According to Ms. Barich, “Pain medication posed significant risk to our client’s unborn child, so there was no alternative but to forego it during her pregnancy. The medication also posed significant risk to her personal health during the crisis surrounding her kidney disease and subsequent surgery for kidney removal, thus forcing her to endure enormous levels of pain without adequate relief. Neither incident,” Barich added, “should be considered a casual choice by our client not to medicate for pain, but rather a testament to this young woman’s will despite incredible difficulty and prolonged suffering.”

The attorneys for State Farm Insurance also argued that the Plaintiff had declined more aggressive, alternative therapies, such as surgery, and often did not see her physician for extended periods of time. “Patients have the right to discuss aggressive, alternative treatment options with their physician, weigh the risks and disability/recovery time involved, and determine the treatment plan they’re most comfortable with.” Says Telisman. “They’re under no obligation to pursue all options, including surgery, to appease an insurance company when the risk factors are great, and for which a successful outcome can not be guaranteed. In consultation with her physician, our client determined that the possible benefit of such options (however impossible to predict) did not outweigh the risk and/or rehabilitation requirement. Her current treatment does not require frequent office visits, nor are the frequency of such visits a measurement of her pain.” 

Life today remains as it has been for five long years following the accident; a daily exercise in pain and challenge. Still, this case was not based on what their client could or couldn’t do, but more so the fact that whatever she does in the course of her life is done in the presence of pain. Attorney Telisman explains, “Through no fault of her own, our client’s day begins and ends in pain without a prognosis of recovery as a direct result of the actions taken by the Defendant’s client. End of story.”

Speaking to their client’s ability to pursue a full life in spite of her pain, the Horwitz team cited John F. Kennedy, who became President despite years of chronic back pain that required heavy medication and long periods of bed rest, as well as Helen Keller, regarded as the most famous advocate of life beyond disability.

What the attorneys for the insurance company failed to acknowledge was the vast expertise now available regarding soft tissue injuries and the specialty physicians whose medical practice is dedicated to pain management for such victims.

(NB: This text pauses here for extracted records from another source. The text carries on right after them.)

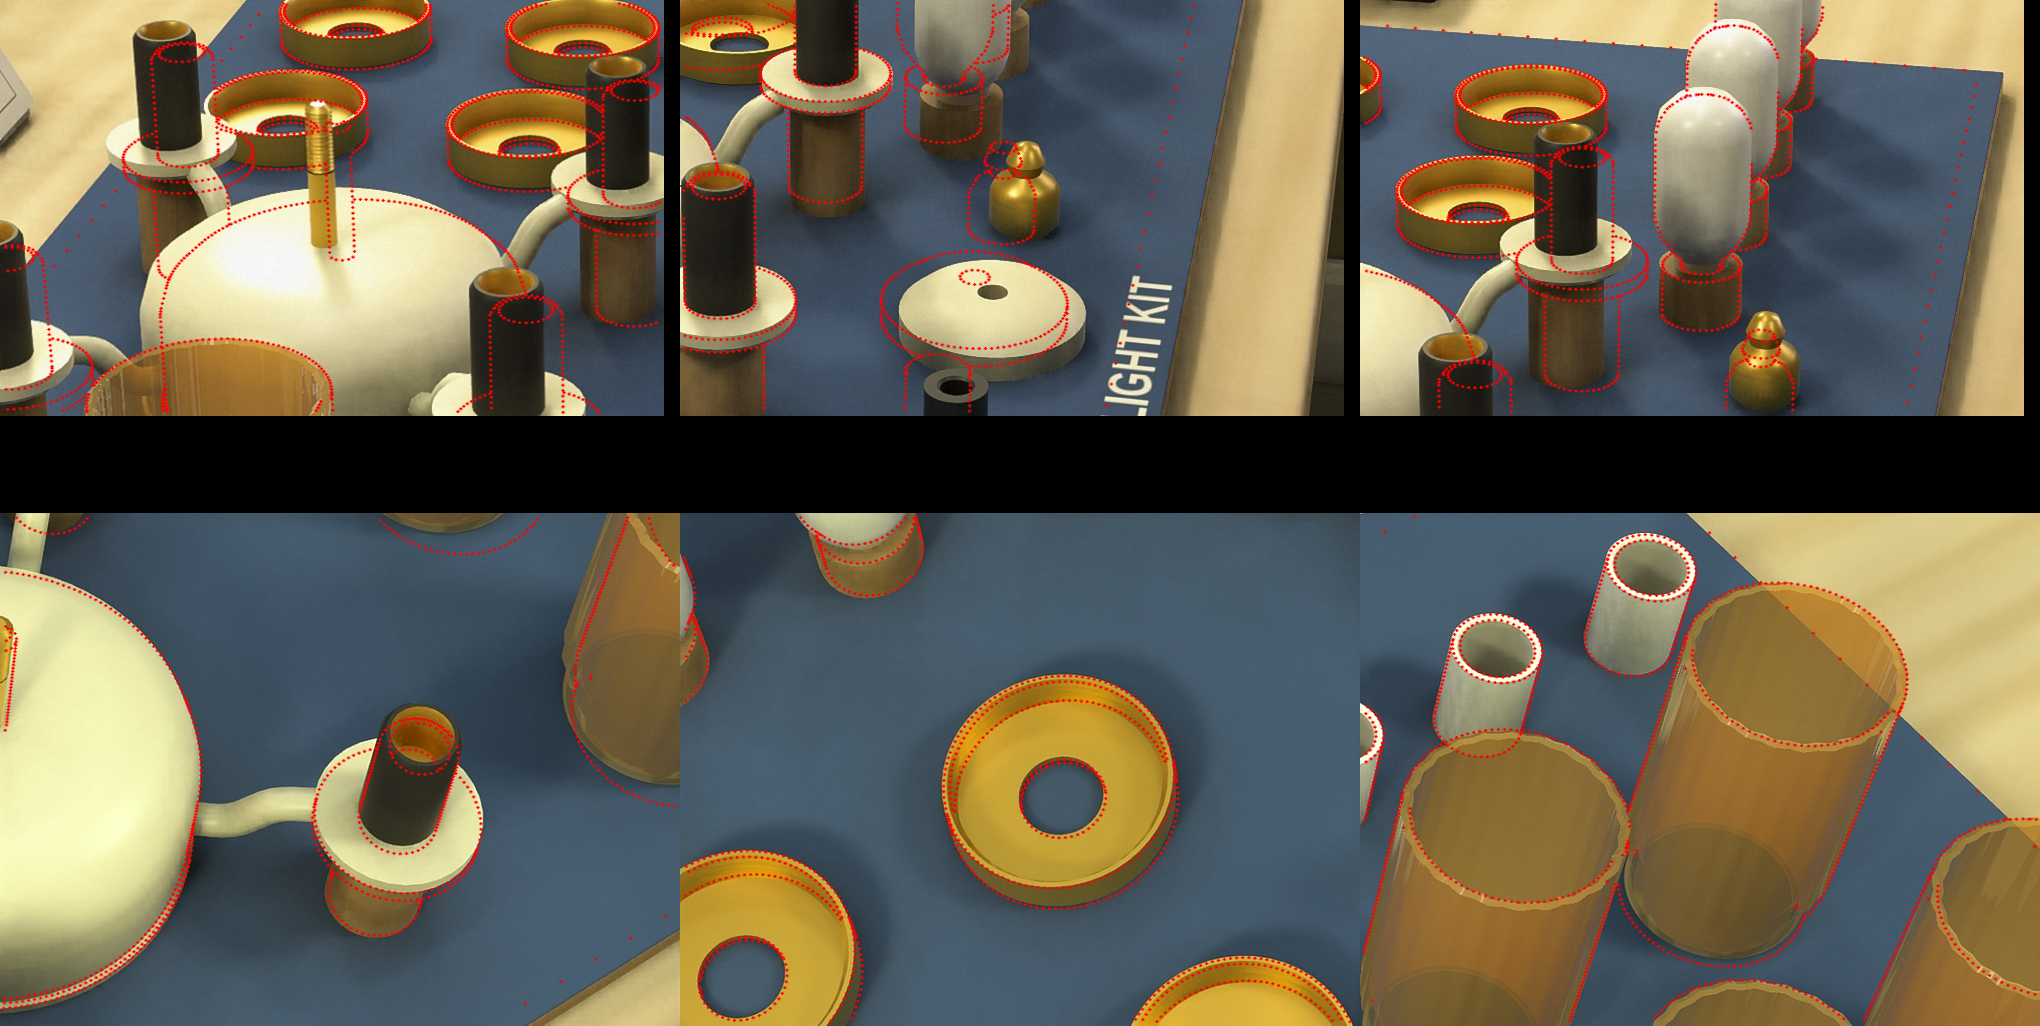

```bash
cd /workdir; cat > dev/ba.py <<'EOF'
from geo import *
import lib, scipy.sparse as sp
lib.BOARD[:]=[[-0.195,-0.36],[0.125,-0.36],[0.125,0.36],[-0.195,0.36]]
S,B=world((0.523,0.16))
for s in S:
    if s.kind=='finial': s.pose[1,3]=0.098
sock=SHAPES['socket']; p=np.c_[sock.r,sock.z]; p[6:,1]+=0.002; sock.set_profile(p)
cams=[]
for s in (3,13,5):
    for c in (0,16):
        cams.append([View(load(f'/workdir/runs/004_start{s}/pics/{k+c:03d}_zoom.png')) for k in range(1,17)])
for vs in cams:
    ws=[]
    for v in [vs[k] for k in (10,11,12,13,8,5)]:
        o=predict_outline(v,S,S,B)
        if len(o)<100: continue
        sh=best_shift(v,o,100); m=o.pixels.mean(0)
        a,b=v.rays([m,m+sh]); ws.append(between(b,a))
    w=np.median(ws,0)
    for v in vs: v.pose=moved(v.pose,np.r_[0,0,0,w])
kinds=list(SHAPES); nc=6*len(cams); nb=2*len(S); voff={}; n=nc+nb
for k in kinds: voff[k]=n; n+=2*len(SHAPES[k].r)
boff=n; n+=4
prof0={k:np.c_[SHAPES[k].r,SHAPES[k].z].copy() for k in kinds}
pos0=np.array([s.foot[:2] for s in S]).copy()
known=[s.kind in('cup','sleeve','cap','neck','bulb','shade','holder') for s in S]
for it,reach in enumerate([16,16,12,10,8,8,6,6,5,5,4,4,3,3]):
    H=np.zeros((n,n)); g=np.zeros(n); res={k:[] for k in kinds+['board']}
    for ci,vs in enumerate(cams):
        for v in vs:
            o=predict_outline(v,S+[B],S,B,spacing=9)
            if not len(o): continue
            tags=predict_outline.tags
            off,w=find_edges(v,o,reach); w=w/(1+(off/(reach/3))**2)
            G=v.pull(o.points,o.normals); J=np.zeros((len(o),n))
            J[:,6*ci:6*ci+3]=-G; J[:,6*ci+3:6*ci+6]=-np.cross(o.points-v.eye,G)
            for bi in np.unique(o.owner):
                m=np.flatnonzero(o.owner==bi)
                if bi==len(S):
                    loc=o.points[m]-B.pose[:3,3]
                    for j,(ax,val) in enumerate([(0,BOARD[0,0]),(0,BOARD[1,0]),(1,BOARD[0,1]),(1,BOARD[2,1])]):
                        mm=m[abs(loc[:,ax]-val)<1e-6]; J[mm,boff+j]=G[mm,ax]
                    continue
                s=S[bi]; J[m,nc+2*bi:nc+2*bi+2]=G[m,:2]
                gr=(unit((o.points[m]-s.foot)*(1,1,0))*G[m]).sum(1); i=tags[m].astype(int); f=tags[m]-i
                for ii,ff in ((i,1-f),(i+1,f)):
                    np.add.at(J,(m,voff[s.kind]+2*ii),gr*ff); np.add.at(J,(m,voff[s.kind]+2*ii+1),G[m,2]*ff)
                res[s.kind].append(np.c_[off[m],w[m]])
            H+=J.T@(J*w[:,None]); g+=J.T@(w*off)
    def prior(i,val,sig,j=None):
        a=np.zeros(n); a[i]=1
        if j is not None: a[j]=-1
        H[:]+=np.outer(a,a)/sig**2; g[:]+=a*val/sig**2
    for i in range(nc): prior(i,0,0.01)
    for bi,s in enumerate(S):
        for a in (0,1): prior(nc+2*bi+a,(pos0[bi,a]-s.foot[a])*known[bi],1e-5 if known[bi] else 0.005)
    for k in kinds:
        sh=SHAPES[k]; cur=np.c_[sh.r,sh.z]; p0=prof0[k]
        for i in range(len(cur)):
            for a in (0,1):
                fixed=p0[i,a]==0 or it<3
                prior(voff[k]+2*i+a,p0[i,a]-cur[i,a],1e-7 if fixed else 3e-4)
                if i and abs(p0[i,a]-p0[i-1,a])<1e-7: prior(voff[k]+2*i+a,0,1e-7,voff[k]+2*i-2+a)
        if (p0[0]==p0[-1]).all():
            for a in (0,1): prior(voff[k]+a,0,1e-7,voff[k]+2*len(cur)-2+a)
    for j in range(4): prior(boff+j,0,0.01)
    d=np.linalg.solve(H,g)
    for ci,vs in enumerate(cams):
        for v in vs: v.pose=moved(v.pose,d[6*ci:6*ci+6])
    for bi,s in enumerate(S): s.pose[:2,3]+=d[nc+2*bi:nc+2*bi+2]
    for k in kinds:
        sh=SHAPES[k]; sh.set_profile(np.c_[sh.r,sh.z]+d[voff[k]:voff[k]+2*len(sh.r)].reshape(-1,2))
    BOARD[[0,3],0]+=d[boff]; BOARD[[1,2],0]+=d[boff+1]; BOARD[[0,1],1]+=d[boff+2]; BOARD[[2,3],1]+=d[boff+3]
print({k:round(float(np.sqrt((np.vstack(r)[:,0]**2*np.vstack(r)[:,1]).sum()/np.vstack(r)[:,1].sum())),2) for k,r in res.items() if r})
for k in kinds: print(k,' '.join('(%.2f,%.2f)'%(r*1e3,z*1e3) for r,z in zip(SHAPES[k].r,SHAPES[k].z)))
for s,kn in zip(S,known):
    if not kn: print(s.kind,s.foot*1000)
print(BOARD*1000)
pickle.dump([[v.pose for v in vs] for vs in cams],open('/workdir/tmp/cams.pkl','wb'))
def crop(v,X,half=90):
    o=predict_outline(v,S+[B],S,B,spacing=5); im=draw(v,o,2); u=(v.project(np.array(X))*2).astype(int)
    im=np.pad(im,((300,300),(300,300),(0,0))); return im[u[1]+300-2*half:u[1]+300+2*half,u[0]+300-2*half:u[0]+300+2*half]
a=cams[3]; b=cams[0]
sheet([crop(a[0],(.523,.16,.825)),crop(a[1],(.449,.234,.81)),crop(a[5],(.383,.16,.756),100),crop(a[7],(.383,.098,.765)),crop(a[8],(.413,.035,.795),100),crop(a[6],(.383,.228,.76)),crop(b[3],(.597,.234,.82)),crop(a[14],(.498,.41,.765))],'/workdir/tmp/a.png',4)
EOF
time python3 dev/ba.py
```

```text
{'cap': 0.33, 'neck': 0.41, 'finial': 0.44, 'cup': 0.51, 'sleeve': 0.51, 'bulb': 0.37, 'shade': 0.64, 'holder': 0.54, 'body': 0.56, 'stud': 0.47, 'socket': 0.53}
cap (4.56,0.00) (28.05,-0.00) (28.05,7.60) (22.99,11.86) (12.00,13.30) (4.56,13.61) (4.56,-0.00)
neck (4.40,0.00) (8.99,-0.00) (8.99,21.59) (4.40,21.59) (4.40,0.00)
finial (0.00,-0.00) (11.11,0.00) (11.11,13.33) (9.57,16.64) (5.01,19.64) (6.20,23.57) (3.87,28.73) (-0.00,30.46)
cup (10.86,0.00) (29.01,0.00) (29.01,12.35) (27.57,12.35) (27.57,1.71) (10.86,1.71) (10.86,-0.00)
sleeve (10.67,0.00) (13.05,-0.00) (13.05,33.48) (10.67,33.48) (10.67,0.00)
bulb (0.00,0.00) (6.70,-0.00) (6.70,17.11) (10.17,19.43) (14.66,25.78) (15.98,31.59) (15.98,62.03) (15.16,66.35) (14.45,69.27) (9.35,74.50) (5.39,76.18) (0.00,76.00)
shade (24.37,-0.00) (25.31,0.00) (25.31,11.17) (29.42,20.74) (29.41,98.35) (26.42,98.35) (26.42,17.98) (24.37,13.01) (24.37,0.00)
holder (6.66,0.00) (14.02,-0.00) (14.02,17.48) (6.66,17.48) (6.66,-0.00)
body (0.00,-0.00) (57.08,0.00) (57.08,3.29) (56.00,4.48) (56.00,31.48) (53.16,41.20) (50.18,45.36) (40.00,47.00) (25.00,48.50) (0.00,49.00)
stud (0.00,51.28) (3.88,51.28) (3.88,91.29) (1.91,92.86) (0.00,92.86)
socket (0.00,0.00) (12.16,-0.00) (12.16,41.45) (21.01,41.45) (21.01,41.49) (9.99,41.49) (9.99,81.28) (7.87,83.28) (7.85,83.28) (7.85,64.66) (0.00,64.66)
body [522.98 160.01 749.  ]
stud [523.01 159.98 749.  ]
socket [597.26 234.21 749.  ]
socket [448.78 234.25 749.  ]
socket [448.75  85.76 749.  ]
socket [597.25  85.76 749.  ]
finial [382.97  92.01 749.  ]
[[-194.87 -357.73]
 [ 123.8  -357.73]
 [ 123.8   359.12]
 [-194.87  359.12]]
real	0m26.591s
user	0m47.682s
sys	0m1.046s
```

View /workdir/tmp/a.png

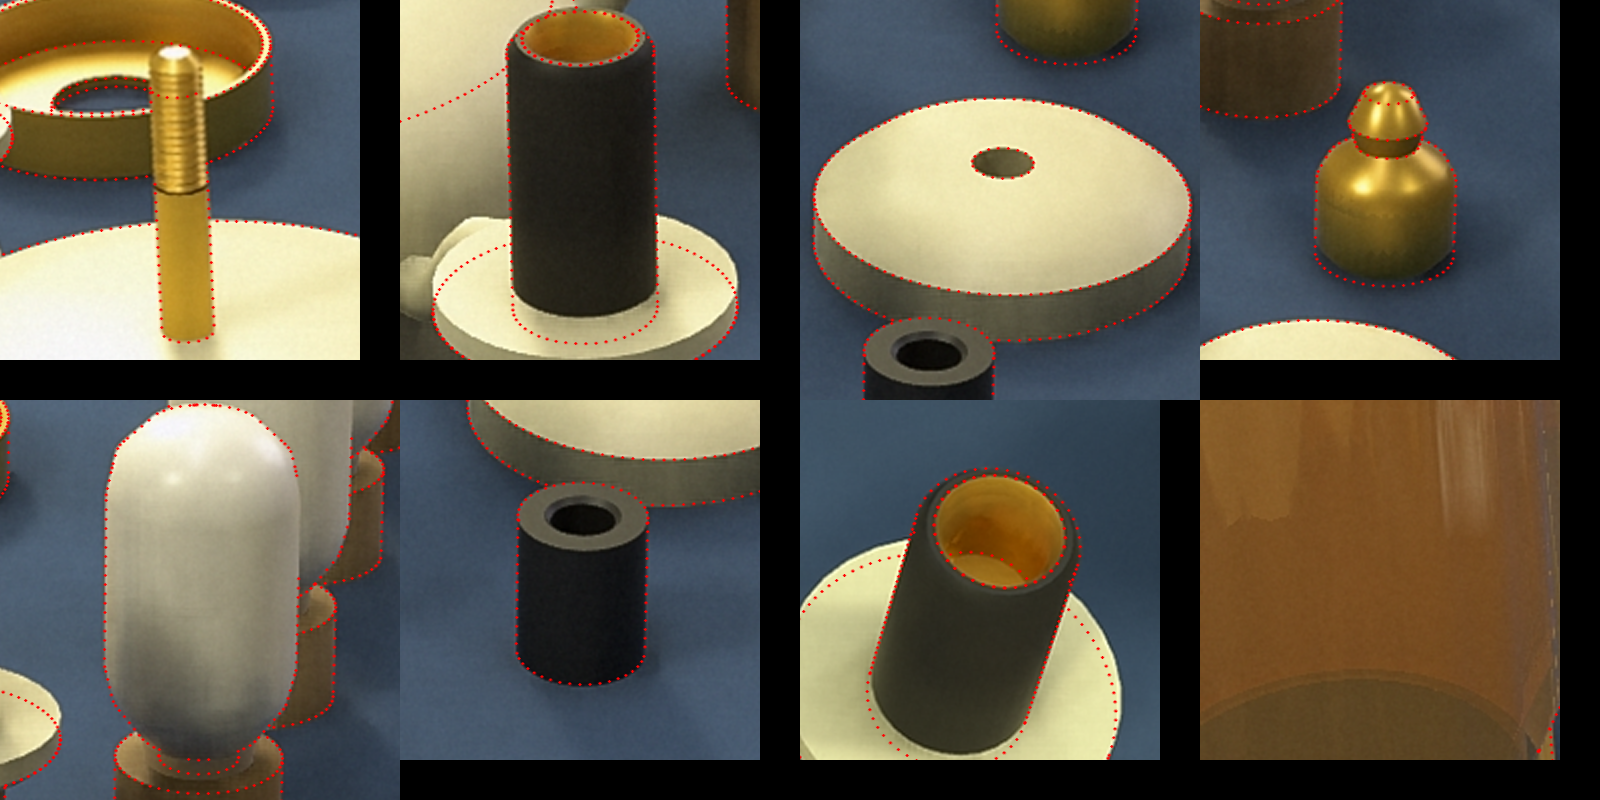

The only expert witness during trial was the Plaintiff’s treating physician; a Triple Board Certified physician of Chronic Pain Management.

“In addition to their arrogant display of contempt for our client’s enormous courage to make a better life for herself and her family despite incredible pain,” Barich explains, “the Defendant’s attorneys had ignored the vast amount of knowledge available today regarding soft tissue injuries and the field of pain management.”

Such arrogance, however, was not lost on the jury, nor was the testimony of the Plaintiff’s physician. The jury awarded the Plaintiff  $267,500; a far cry from the $50,000 offered by the insurance company attorneys the day before trial began.

“There’s a great lesson to be learned here,” says Telisman, “in that many people suffer from injuries that are difficult to define and even harder to treat from a pain management perspective. It does not mean, however, that injuries have not occurred, or that their right to seek a remedy through the courts are any less viable. Juries understand and are willing to acknowledge the presence of pain regardless of one’s level of disability, even if insurance company lawyers don’t. To her credit, our client faced her pain with courage and grit.  The arrogance and unwillingness of the insurance company to acknowledge this played a very large role in the jury’s decision …and rightfully so. We’re grateful to the jury and pleased with their decision.”